Ich glaube, seitdem haben sich die Namen der Esel nie geändert, die über der Eselstation stehen: Susi, Moritz, Lotte, Julius, Peter, Lore, Conny, Bärbel und Max. Die Tiere mögen viel gewechselt haben in diesen 100 Jahren, die Namen blieben. Vielleicht wurden sie auch einfach immer wieder gleich benannt.
Das letzte Stück, hoch zur Burg, muss man laufen, egal, ob man mit dem Auto, zu Fuss oder dem Esel anreist. Meine Must-See’s der Wartburg: die Elisabethkemenate, das Ritterbad und, an klaren Tagen, die Aussicht vom Südturm.
4. Das Eisenacher Südviertel
Steht man auf dem Südturm oben auf der Wartburg schweift der Blick über endlos grüne Wälder und, man kommt gar nicht daran vorbei, über Eisenach grossen Stolz und seine schönste Seite: das berühmte Südviertel. Deutschlands grösstes Villenviertel.
Eine bergige Angelegenheit ist der Spaziergang vorbei an all den prächtigen herrschaftlichen Villen. Kenner werden Elemente des Jugendstils, Spätklassizismus oder Historismus entdecken und die schmiedeeiserne Gartentorkunst, sofern noch vorhanden, bewundern.
Die weniger kunsthistorisch interessierten Spaziergänger staunen über die schiere Vielfalt der Villen mit meist grandioser Aussicht in Richtung Wartburg oder zum Burschenschaftsdenkmal.
5. Eisenachs kulinarische Handwerkskunst
Nach soviel Kultur, Geschichte und Architektur ist es Zeit, sich zu stärken.
Eisenach hat noch immer eine bewundernswerte Dichte an traditionellen Bäcker- und Fleischerbetrieben in Familienhand. Wir sagen wirklich Fleischer, nicht Metzger.
In manchen Geschäften steht die Kundschaft auch heute noch so an, dass die Warteschlange sich bis vor den Laden zieht. Augen offen lassen und dann immer der Nase vertrauen – man kommt an diesen Läden gar nicht vorbei.

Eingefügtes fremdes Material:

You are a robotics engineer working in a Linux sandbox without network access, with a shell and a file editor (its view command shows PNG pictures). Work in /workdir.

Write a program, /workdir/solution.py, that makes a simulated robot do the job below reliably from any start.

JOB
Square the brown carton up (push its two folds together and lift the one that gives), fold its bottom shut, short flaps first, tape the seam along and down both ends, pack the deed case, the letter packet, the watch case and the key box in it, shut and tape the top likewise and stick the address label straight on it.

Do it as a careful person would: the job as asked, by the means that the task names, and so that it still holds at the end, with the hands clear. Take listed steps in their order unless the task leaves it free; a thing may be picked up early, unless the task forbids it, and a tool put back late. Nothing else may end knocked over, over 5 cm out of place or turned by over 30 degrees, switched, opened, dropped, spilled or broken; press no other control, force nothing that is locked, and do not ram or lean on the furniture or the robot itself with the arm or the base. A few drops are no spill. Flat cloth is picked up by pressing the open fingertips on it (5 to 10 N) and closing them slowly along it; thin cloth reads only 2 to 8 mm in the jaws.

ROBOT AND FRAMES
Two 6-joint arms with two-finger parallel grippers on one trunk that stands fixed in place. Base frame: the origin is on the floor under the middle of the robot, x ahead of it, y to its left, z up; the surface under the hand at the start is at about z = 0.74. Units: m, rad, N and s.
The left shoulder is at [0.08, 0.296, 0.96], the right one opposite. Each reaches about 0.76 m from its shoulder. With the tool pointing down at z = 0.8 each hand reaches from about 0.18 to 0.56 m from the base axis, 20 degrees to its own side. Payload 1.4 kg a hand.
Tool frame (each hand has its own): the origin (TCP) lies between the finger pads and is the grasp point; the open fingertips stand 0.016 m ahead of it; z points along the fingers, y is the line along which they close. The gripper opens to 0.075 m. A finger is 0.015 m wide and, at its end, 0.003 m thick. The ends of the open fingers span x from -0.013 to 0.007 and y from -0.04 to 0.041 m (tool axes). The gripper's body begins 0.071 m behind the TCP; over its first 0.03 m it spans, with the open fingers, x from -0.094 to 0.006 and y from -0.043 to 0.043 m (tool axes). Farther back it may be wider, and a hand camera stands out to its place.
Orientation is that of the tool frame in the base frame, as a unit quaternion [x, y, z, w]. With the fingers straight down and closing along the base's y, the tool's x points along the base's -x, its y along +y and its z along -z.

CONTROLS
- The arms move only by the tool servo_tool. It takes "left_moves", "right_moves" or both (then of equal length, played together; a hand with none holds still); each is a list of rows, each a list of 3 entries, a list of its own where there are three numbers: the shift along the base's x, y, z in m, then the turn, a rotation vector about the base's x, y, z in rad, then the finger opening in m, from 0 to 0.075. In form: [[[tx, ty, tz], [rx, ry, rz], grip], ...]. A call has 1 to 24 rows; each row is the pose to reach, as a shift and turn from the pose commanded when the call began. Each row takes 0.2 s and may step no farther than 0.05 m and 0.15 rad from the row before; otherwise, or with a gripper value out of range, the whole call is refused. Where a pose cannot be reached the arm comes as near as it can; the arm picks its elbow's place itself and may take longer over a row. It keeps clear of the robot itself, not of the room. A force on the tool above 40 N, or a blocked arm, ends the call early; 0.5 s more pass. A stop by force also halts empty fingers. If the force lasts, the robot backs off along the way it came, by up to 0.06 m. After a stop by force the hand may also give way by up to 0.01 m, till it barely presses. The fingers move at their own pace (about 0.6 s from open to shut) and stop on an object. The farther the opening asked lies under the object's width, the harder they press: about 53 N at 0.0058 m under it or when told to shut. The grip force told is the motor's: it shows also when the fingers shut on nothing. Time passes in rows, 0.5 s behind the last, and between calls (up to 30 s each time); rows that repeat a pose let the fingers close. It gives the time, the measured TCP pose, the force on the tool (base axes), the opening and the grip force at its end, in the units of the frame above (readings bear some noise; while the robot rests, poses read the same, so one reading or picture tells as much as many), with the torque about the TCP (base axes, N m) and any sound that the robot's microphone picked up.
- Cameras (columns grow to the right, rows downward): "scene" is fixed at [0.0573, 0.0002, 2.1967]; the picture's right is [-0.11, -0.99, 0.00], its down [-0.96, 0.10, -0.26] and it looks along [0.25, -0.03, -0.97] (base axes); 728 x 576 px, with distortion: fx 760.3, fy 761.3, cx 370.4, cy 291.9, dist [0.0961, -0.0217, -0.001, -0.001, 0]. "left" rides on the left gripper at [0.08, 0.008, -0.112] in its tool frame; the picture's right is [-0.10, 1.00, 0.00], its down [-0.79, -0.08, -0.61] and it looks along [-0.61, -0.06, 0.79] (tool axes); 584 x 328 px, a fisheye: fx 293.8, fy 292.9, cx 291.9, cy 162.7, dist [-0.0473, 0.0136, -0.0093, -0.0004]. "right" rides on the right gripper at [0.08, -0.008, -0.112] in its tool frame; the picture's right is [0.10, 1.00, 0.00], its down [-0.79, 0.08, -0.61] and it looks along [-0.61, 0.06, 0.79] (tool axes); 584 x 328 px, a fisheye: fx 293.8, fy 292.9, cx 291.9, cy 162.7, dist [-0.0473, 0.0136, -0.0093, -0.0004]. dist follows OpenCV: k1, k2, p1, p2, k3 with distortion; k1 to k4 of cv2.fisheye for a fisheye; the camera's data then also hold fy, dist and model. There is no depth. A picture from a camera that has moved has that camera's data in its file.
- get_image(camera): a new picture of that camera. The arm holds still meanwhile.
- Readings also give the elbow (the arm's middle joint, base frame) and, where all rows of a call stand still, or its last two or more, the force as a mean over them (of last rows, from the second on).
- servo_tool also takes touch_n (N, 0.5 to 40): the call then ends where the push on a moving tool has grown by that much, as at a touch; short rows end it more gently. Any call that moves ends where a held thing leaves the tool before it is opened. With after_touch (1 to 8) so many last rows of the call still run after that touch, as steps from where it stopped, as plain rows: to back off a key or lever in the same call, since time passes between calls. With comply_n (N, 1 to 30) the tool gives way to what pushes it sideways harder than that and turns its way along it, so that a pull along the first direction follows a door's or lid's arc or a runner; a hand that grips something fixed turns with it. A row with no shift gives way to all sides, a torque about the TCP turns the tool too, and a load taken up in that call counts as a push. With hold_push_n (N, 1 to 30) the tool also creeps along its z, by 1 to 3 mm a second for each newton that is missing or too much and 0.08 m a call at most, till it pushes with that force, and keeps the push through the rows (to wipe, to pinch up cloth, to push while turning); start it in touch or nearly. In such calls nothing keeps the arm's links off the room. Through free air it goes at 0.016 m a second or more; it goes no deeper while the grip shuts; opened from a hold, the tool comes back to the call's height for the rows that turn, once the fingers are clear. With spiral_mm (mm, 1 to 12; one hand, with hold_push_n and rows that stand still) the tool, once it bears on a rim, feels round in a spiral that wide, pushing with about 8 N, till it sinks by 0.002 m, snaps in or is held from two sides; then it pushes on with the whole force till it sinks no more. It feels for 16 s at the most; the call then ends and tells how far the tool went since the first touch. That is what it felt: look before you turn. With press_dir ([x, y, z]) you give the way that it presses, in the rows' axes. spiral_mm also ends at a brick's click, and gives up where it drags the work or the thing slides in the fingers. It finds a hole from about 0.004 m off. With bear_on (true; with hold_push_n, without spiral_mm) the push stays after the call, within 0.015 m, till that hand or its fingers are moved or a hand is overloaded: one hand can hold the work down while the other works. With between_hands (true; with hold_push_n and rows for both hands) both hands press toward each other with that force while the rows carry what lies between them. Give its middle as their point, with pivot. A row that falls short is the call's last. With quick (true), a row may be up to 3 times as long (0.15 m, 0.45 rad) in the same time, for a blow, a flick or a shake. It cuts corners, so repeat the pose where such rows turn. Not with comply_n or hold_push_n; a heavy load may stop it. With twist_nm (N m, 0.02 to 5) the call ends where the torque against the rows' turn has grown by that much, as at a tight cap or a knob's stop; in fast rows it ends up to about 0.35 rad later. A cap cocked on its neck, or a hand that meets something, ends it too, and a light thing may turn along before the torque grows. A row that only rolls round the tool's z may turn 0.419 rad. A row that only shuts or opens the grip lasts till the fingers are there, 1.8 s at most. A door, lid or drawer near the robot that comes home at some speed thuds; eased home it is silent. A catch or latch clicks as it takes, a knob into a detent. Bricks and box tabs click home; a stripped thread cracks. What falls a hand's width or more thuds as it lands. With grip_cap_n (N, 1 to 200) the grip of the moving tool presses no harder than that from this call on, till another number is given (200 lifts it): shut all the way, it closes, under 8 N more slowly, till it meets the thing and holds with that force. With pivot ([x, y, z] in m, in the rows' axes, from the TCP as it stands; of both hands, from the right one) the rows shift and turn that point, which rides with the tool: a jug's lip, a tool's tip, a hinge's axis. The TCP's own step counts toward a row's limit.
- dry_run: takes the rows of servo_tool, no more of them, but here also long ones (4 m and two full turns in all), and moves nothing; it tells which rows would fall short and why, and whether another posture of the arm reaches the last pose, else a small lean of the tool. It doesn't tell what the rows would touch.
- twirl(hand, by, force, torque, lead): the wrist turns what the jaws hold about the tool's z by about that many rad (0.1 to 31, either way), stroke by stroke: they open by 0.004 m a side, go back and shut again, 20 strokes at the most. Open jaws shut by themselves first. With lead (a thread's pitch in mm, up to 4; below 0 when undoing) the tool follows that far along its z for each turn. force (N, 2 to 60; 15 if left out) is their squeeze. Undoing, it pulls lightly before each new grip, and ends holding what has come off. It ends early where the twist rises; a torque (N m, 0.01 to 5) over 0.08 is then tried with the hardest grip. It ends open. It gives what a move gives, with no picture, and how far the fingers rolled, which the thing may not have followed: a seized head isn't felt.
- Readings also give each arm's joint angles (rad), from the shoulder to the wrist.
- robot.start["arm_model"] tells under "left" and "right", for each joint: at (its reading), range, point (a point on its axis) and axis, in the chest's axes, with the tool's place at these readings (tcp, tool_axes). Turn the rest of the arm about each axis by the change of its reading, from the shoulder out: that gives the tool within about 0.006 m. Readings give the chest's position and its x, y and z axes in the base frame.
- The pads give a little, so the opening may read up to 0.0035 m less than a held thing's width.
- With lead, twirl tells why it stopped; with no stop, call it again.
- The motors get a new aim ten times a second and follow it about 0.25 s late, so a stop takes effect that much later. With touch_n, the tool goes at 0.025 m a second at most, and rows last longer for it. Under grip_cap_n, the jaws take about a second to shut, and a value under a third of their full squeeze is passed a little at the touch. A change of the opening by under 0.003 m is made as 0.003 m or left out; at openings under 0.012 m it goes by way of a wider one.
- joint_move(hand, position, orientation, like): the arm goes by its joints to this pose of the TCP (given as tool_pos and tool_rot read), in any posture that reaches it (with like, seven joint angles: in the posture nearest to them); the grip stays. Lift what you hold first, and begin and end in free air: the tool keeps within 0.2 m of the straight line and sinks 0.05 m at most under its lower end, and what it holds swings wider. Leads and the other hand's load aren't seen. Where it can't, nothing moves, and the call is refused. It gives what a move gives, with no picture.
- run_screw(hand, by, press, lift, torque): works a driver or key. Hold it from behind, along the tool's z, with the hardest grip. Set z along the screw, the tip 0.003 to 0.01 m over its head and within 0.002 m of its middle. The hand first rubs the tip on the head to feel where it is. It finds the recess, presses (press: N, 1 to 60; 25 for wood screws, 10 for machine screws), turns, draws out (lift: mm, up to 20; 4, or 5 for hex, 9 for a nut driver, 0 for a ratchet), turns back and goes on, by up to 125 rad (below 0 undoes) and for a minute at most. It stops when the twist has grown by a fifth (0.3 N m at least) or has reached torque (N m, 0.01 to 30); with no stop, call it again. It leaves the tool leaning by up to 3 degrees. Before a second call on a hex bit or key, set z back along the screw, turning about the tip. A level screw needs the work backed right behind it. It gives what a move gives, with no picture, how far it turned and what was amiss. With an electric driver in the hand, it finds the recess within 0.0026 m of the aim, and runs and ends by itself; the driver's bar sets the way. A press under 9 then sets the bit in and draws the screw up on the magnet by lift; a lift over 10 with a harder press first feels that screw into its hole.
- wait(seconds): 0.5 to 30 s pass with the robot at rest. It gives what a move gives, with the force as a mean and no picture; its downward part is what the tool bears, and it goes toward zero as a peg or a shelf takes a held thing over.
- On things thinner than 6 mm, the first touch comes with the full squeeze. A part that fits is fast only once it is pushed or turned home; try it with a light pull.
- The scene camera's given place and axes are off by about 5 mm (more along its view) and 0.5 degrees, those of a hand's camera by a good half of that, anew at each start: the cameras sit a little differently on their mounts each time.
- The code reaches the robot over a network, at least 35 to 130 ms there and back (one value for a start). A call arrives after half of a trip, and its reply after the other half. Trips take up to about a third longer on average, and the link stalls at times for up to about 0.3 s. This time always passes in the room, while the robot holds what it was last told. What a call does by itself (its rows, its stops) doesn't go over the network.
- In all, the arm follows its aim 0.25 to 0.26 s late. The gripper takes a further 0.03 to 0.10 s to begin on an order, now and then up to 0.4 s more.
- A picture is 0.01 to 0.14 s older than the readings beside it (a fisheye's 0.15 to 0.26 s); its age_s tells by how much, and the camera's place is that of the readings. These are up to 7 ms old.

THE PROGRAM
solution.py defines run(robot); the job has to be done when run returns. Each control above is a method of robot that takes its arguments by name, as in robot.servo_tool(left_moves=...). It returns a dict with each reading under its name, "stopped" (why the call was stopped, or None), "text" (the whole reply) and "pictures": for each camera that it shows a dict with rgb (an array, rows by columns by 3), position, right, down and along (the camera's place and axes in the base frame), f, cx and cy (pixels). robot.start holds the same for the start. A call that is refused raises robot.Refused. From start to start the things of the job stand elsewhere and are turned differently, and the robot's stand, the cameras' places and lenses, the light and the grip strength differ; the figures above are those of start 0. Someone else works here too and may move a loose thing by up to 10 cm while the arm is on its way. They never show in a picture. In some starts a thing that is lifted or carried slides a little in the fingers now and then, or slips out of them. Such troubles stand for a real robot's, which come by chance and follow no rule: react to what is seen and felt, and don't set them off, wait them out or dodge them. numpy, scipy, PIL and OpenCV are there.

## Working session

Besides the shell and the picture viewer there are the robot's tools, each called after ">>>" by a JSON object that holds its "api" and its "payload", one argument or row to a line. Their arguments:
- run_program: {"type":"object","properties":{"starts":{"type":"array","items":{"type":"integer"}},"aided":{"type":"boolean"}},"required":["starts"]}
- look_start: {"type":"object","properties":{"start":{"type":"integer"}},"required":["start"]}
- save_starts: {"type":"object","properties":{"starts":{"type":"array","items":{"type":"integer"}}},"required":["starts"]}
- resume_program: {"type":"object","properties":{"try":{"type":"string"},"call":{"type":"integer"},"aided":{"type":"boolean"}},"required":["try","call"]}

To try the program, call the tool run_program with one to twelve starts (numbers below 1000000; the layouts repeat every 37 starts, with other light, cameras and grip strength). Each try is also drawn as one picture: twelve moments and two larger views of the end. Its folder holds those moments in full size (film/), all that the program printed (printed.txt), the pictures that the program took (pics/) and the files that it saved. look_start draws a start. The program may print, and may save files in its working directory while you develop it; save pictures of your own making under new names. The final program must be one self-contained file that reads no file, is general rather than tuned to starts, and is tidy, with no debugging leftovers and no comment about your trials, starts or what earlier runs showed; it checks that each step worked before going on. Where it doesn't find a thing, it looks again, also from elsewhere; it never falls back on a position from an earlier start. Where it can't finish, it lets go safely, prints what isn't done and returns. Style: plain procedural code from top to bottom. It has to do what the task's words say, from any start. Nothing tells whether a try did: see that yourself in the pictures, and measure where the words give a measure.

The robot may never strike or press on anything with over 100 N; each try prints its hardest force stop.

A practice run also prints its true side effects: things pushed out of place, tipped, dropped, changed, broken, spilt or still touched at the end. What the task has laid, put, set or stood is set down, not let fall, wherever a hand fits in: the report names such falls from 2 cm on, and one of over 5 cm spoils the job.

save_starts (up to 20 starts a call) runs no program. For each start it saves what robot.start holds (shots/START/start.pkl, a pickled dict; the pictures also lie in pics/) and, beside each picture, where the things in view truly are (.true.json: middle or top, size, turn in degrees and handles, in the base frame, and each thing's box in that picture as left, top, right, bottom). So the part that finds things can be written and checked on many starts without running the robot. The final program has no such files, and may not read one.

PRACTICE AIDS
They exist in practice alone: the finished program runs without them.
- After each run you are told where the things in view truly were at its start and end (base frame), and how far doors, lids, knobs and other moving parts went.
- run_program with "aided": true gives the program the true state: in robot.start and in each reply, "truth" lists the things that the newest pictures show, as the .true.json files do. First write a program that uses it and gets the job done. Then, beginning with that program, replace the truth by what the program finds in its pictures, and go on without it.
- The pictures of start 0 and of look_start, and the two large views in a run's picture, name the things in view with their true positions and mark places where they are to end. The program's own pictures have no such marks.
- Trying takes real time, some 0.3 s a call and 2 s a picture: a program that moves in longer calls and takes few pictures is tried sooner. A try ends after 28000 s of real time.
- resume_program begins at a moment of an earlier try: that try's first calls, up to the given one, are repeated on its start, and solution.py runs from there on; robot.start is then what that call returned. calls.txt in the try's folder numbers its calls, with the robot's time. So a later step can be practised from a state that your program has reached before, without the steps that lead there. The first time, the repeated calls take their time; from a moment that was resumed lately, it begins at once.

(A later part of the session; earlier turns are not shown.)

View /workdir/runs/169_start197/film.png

Eines darf dann natürlich nicht fehlen: eine echte Thüringer Rostbratwurst zu probieren. Echt nur echt, wenn sie vom einheimischen Fleischer kommt und auf dem Holzkohlegrill gebraten ist. Ein Thüringer isst seine Bratwurst immer mit Senf, nicht mit Ketchup.
Egal wo ich heute lebe, ob jetzt in Zürich oder vorher in Frankfurt am Main, immer noch bringe ich nach jedem Besuch in Eisenach viele Thüringer Rostbratwürste mit – nicht für mich, sondern vor allem für meine Freunde, die die würzigen Bratwürste auch lieben gelernt haben. Eine Geschäftsidee?
Für die süße Pause geht man in “Die Manufaktur” am Markt. Das biologisch hergestellte selbstgemachte Eis ist einfach eine Wucht.
Die besten Tapas, Steaks und Weine gibt es in der „Weinwirtschaft Leander“ am Karlsplatz. Hier unbedingt, aus Loyalitätsgründen, den ThSV-Cocktail probieren: eine nicht zu unterschätzende Mischung aus Bacardi, Wodka, Blue Curacao, Maracuja und Ananas.
Und mit ein bisschen Glück sitzt am Nebentisch einer der Hauptdarsteller von “Familie Dr. Kleist”. Ich spreche aus eigener Erfahrung.
In dieser Stimmung dann zum Handballspiel gehen und Live-Atmosphäre spüren. Wenn der ThSV mal gewinnt, schwappt das lauthals gesungene Rennsteiglied durch die Halle. Ein Erlebnis der besonderen Art.
6. Gut Ei & Kikeriki!
In Eisenach wird auch eines der grössten Frühlingsfeste Deutschlands, der Sommergewinn, gefeiert. Eine Tradition seit dem 15. Jahrhunderts, hat dieser Brauch auch die turbulenten neuen Zeiten überlebt.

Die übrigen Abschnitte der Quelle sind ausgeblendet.